まだ八幡さんは帰って来てないけど、私には色々とやらないといけないことが有る。キッチンや食器の配置を全てインプットし、部屋やお風呂、トイレの掃除もこなしていた。でも今までと違い、身体が面白いぐらいに軽やかに動く。

 

私は今、料理の下ごしらえを終え玄関で八幡さんの帰りを待っている。なんで待っているだけでこんなに嬉しい感情が溢れてくるのだろう。

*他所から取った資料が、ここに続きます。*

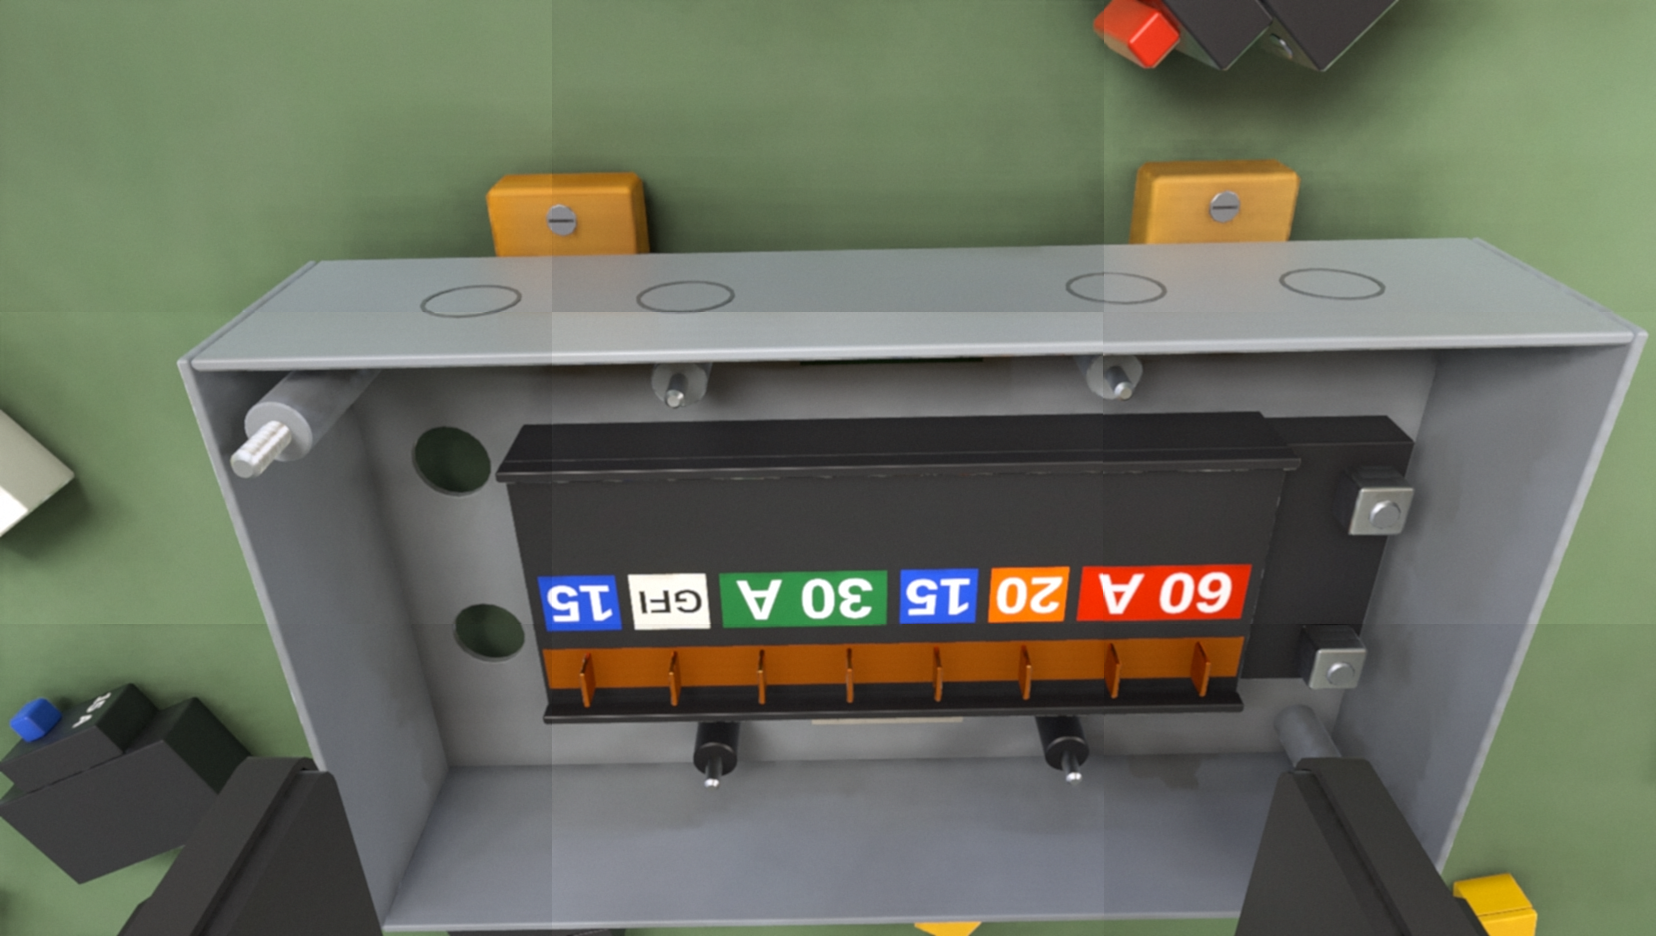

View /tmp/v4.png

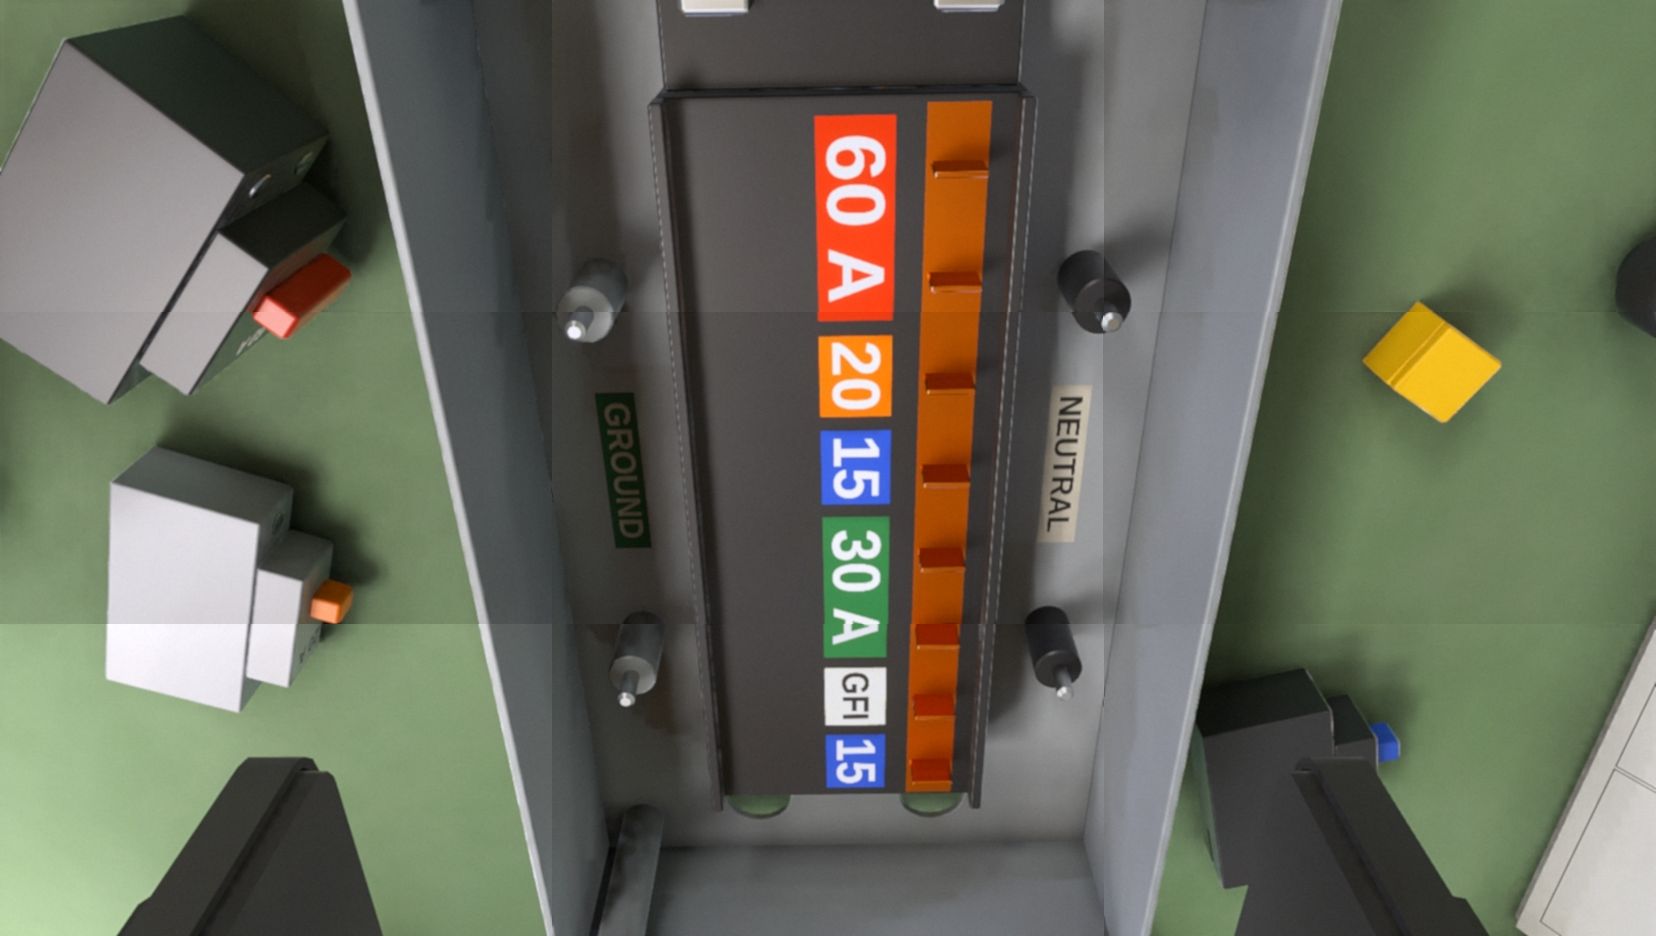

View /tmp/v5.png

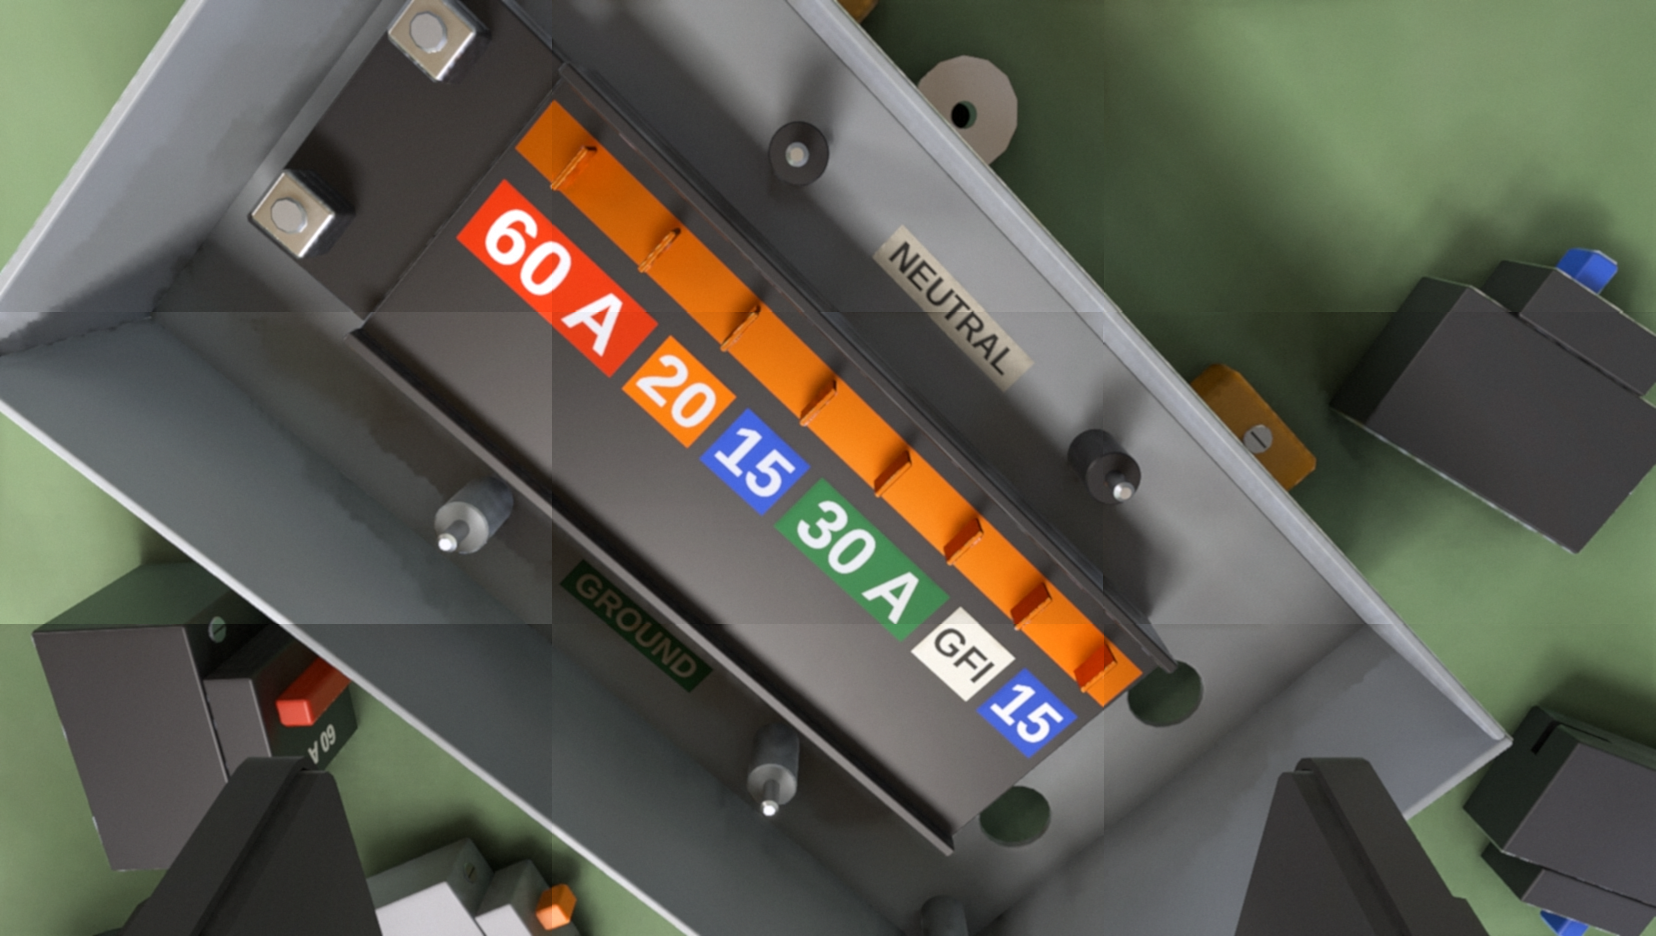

八幡さんと逢ったらどうしよう。今までのことを謝らないといけない、もし許してくれなかったら。もし彼女が出来ていて連れてきたらどうすれば良いのだろうか。

私の中には先ほどまでの嬉しい感情とは違い、恐怖、戸惑い、嫉妬、独占欲、色々な感情が溢れて来ていた。

 

でも今は八幡さんに逢いたい。その想いが一番だった。

 

そして鍵が刺さる音が聞こえドアが開きだしていた。私は今までで一番いい笑顔を見てもらいたくて、挨拶をしていた。

 

「おかえり!!ハチ!!」

 

(ここまで材木座の小説)

**************************

 

「ねえ、材木座君。どうして私は何時も普通の人間じゃないのかな、神獣だったり今回はアンドロイドだよ」

「..今回は偶々アマゾンPrimeで『EVEの時間』を見て思いついただけなのだ」

「...やっぱりそうか。どこかで見たような気がしたんだが」

 

なにか映画の設定を使っていたのね。アンドロイドが家で家事をするのは何時になるのかしら。

私がこちらに来る前もまだ実用化はされていなかったのだから。

 

「我があの物語の中に居たら必ずドリ系末期者になっておっただろうからな」

「うん。私もレンタルで借りて観たことあるけど、結構考えさせられるよね」

「私はその映画は知らないけれど、面白い話なのかしら」

「ああ、結構面白いと思うぞ。ただ続編とか出てないよな?」

「我も続きを見たいのだが出ておらぬな」

「うん、伏線が有っても回収されてないよね。何かの番号が有ったけどそれの意味とか」

「左様、サミーというアンドロイドなのだが、彼女自身にも秘密があるようだったな」

 

ちょっと気になるわね、八幡と一緒に見たいのだけれど、今日にでも泊りに行って一緒に見ようかしら。八幡の部屋で二人で布団に入って後ろから抱かれながら見たいわ。

そして私が見ているのに八幡が欲情して私の身体を触りだすのよ。そして何時の間にか映画も見ずに二人で愛し合うのよね//

 

「姫菜、あーしが見ても面白い?」

「あたしも見てみたいかな」

「うちもちょっと気になる」

「うん、受け取り方は人それぞれと思うけど、お互いの意見を話すのも楽しいかもね」

「俺ももう一回、見直そうかな。中学の時に一度見ただけだから今一内容覚えていないな」

 

何時の間にか映画の話になってしまったわね。今日は金曜日だからこの後八幡の家に泊りに行って一緒に見ようかしら。